Cold River - Carla Neggers [122]
“She’s a controlling, abusive woman,” Hannah said.
“Why’d she take Lowell’s side in the end?”
“She couldn’t let anyone find out about his role in the killings. That by itself represented an existential threat to her.”
Bowie grinned through his pain. “Existential threat, Hannah?”
She smiled at him. “Put your oxygen back on.”
He didn’t. Instead, he said, “I think every time he arranges a killing, he thinks of her. He just doesn’t have the guts to stand up to her.”
“Does she know he hates her?”
“What do you think?”
“She knows.”
Thirty-Five
It was dusk by the time the police finished with them, but dusk came early to northern New England in January. Hannah had just finished reporting the events of the day to Devin and Toby when the Cameron brothers arrived at the café and gathered at the big table overlooking the river.
“Here, Hannah,” A.J. said. “Have a seat.”
She pulled out a chair between him and Sean. She ached all over, but she was warm. Jo, Grit and Myrtle were en route from Washington. They all planned to meet up the street at O’Rourke’s before it closed.
“Why did Lowell do it?” A.J. asked.
“It made him feel powerful,” Hannah said. “He was passive and cerebral in person, especially with his wife, but he was cold, calculating and bold in his work pairing his clients and his killers. He really was afraid Bowie was working against him.”
Elijah nodded. “He was in bed with some ruthless people.”
“The thought of Lowell hiding in the cellar with the money jar—fixated on me—gives me the creeps.” Hannah winced, surprised at how calm she was. “He must have grabbed it and run, then panicked and ditched the jar in the cellar.”
Sean leaned in closer to Hannah. “I’m guessing Kyle Rigby and Melanie Kendall didn’t know Lowell was their middleman, the guy who paid them and gave them assignments. Lowell hired them on his own behalf to kill Pop and then Ambassador Bruni, because they were getting too close to him. Then he had them go after Nora and Devin. He killed Melanie himself. He’d have killed Kyle, too, if he’d had to.”
“It wasn’t another of his contract killers,” A.J. said. “Lowell made the mess he was in into a bigger mess. He was afraid of what Bowie and Hannah knew.”
“How many killers do you suppose he had on his payroll?” Hannah asked.
“Law enforcement has his computer,” Elijah said. “They’ll find out.”

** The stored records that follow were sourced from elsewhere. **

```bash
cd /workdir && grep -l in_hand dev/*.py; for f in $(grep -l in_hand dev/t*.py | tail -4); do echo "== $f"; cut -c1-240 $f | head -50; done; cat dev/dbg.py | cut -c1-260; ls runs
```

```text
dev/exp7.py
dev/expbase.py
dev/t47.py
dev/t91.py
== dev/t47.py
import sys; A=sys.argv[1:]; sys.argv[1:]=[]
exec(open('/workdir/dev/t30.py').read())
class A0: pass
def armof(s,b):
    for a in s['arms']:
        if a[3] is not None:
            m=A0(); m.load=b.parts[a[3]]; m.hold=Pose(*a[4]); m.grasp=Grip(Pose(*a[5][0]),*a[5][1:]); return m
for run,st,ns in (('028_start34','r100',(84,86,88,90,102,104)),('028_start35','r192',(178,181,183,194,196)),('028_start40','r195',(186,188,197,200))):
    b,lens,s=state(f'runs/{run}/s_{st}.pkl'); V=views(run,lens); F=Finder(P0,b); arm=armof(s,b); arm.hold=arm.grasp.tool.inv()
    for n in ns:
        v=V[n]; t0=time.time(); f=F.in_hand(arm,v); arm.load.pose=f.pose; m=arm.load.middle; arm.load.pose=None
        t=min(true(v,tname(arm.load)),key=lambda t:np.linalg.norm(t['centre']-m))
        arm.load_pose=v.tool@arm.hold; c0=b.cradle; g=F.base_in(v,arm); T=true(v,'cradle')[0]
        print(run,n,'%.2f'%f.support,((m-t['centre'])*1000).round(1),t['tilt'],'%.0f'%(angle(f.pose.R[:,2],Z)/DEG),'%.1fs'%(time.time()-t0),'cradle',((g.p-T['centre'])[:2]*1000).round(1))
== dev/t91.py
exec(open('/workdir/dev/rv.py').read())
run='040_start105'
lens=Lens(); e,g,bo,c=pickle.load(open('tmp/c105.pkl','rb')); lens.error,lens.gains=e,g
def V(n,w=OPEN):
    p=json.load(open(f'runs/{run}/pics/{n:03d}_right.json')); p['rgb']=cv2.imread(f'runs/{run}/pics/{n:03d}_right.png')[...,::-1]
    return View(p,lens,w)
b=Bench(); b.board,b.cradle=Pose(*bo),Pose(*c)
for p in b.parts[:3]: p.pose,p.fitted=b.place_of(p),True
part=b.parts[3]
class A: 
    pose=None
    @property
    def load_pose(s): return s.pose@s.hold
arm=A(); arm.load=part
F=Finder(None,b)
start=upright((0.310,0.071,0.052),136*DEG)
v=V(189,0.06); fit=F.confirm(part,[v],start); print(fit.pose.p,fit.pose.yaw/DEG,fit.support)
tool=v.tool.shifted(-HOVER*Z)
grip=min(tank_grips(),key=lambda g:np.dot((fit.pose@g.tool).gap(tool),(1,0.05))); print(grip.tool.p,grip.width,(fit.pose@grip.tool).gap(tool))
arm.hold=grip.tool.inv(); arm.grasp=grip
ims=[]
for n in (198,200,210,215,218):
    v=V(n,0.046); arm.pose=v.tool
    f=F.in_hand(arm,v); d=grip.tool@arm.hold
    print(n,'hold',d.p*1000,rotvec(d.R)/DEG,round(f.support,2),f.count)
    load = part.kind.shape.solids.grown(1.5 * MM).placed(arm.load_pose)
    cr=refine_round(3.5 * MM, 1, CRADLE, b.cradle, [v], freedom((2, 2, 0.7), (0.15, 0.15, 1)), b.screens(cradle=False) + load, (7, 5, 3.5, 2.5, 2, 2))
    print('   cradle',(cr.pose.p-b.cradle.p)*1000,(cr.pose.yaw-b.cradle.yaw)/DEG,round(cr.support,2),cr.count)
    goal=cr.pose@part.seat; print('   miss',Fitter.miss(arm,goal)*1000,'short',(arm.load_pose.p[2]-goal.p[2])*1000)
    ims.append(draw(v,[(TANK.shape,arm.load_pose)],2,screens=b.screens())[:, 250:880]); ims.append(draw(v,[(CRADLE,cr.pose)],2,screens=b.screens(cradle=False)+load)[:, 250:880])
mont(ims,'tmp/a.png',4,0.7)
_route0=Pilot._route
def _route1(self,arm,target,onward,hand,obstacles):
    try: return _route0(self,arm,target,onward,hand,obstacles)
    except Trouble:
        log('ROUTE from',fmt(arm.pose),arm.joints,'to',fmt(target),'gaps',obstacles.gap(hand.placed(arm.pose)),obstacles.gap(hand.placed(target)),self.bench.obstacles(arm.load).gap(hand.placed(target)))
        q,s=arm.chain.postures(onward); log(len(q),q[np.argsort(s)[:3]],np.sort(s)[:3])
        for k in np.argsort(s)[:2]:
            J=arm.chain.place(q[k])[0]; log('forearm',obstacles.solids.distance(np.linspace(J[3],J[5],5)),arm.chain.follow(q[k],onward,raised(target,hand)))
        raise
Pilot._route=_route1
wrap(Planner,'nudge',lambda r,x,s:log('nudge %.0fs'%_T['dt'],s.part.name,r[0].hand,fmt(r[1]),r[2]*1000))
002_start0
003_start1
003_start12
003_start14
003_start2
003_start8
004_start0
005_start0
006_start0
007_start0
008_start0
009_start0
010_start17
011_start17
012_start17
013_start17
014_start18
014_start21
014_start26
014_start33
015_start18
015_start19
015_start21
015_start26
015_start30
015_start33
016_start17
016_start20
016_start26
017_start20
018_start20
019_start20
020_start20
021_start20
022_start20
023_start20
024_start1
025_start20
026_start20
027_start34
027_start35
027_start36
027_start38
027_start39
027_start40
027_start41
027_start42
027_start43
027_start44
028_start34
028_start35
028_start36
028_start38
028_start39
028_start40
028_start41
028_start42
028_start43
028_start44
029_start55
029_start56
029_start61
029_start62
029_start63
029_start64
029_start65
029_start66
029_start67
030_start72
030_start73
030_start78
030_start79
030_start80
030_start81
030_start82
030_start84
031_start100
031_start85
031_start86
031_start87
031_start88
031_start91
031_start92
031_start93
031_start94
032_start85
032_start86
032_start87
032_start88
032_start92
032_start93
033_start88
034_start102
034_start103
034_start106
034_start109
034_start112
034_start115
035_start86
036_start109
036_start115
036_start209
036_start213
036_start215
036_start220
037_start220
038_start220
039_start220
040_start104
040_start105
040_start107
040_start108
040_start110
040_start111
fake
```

Hannah saw Judge Robinson enter the warm café. He was pale and obviously shaken by the day’s events as he walked behind the glass case and helped himself to a mug of coffee. “Just when I think I’ve seen everything in my long career,” he said, shaking his head in dismay as he joined them at the table with his coffee, “along come Lowell Whittaker and his faithful wife, Vivian. Dear heavens. Lowell thought he could put killers together with people who wanted killing done and not engage in any violence himself, but he certainly took advantage of the opportunity once presented, didn’t he?”
A.J. sat back. “He won’t be back here playing the gentleman farmer again anytime soon.”
In the ensuing silence, Hannah decided what she had to do. No more dancing around the subject. No more waiting. She was who she was. Abruptly, without looking at the men seated at the table with her, she said, “For those of you who don’t know, my father spent five years on and off in state prison. It’s not a secret, but it’s not something I talk about. I don’t want to wonder who knows and who doesn’t know, or tiptoe around the subject. I’m not proud of anything he did wrong, but I did love him. My brothers did as babies, too.” She paused, picturing her father with Devin in one arm and Toby in the other, all of them laughing on a rock above the river. She smiled at the memory and promised herself she’d share it with her brother. “I remember.”
No one spoke. She got up and headed out of the café and into the center hall, then back to the mudroom. She grabbed a coat and burst outside, through the snow to the riverbank.